Ashalatha Radhakrishnan is an Indian neurologist and a professor of neurology at the Sree Chitra Tirunal Institute for Medical Sciences and Technology. Her research on various neurological disorders have been documented by a number of articles. She has also contributed to several books, including Status Epilepticus: Practical Guidelines in Management, a handbook on Status epilepticus. She was the convener of workshop on epilepsy at the Monsoon Summit 2017 organized by the Kerala Association of Neurologists.

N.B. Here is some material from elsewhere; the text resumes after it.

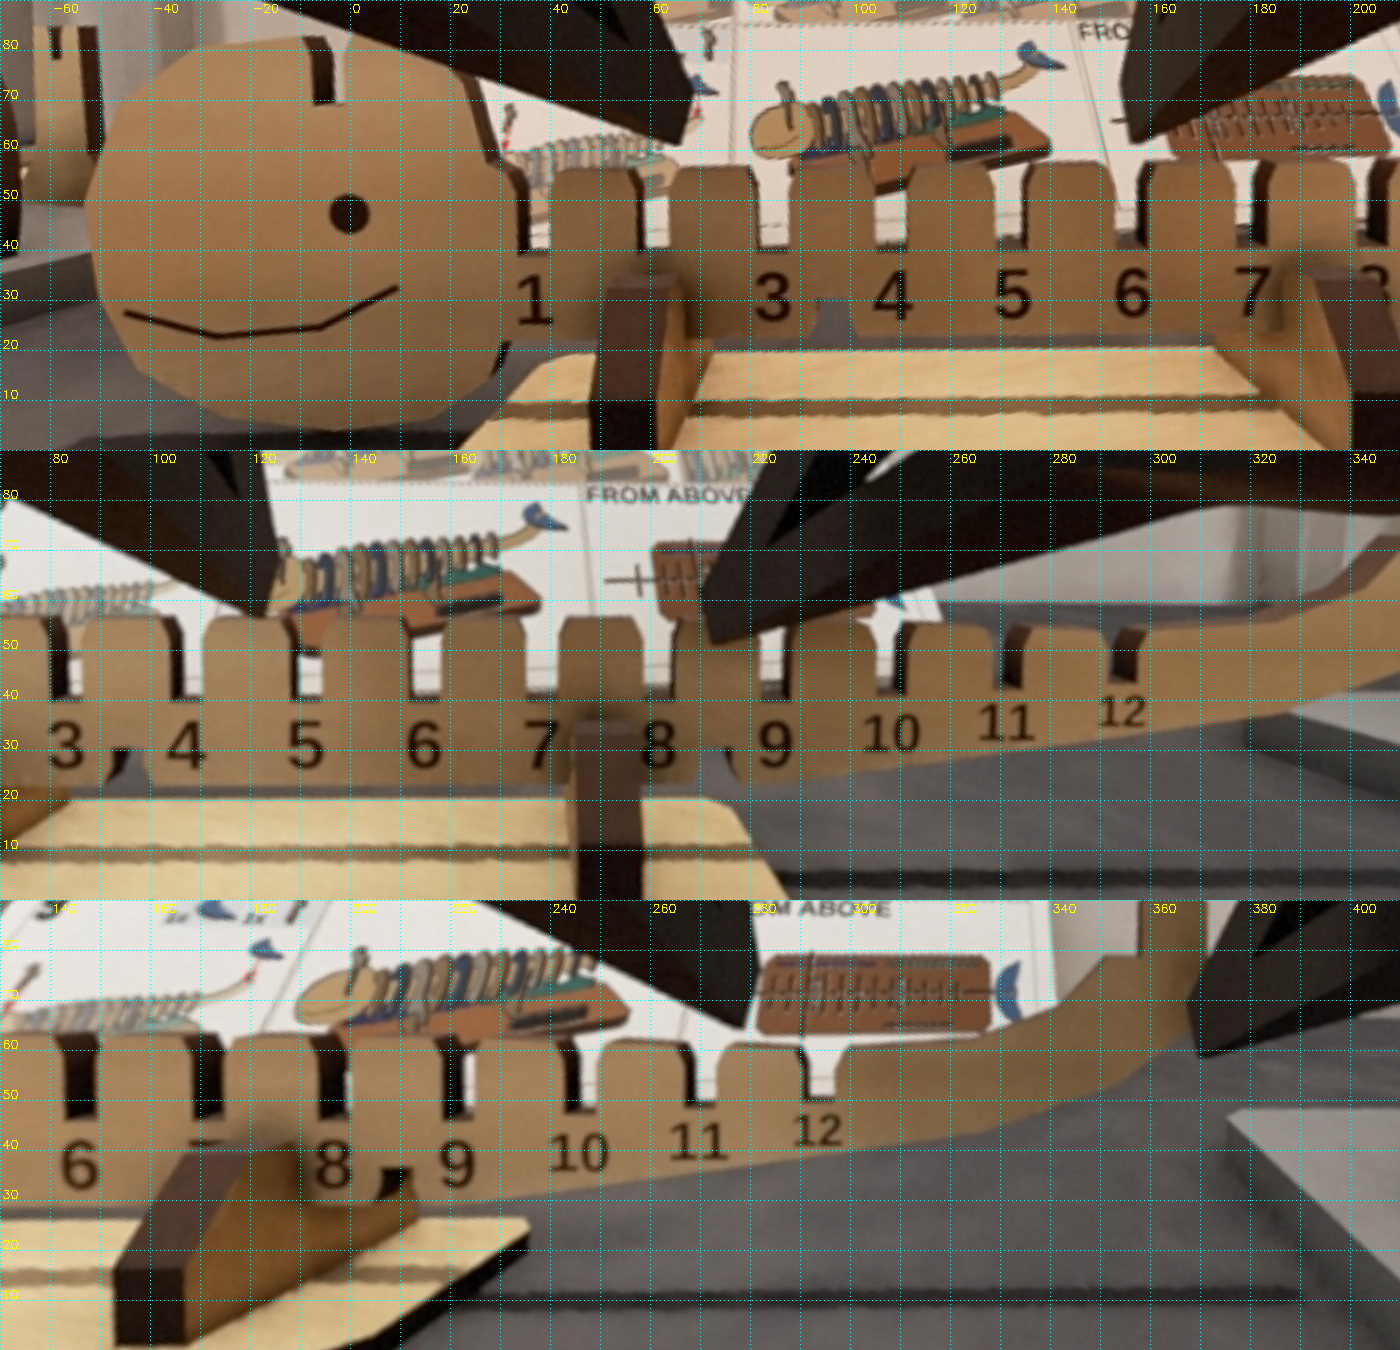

The Department of Biotechnology of the Government of India awarded her the National Bioscience Award for Career Development, one of the highest Indian science awards, for her contributions to biosciences, in 2010.

== Bibliography ==
=== Books ===
- Ashalatha Radhakrishnan (2017). "Status Epilepticus: Practical Guidelines in Management"

=== Chapters ===
- Hannes Vogel (2009). "Nervous System"

=== Articles ===
- Raghavendra, S. (2007). "Focal neuronal loss, reversible subcortical focal T2 hypointensity in seizures with a nonketotic hyperglycemic hyperosmolar state"
- Firosh Khan, S. (2005). "Emergent EEG is helpful in neurology critical care practice"
- Raghavendra, S. (2007). "Reversible periictal MRI abnormalities: Clinical correlates and long-term outcome in 12 patients"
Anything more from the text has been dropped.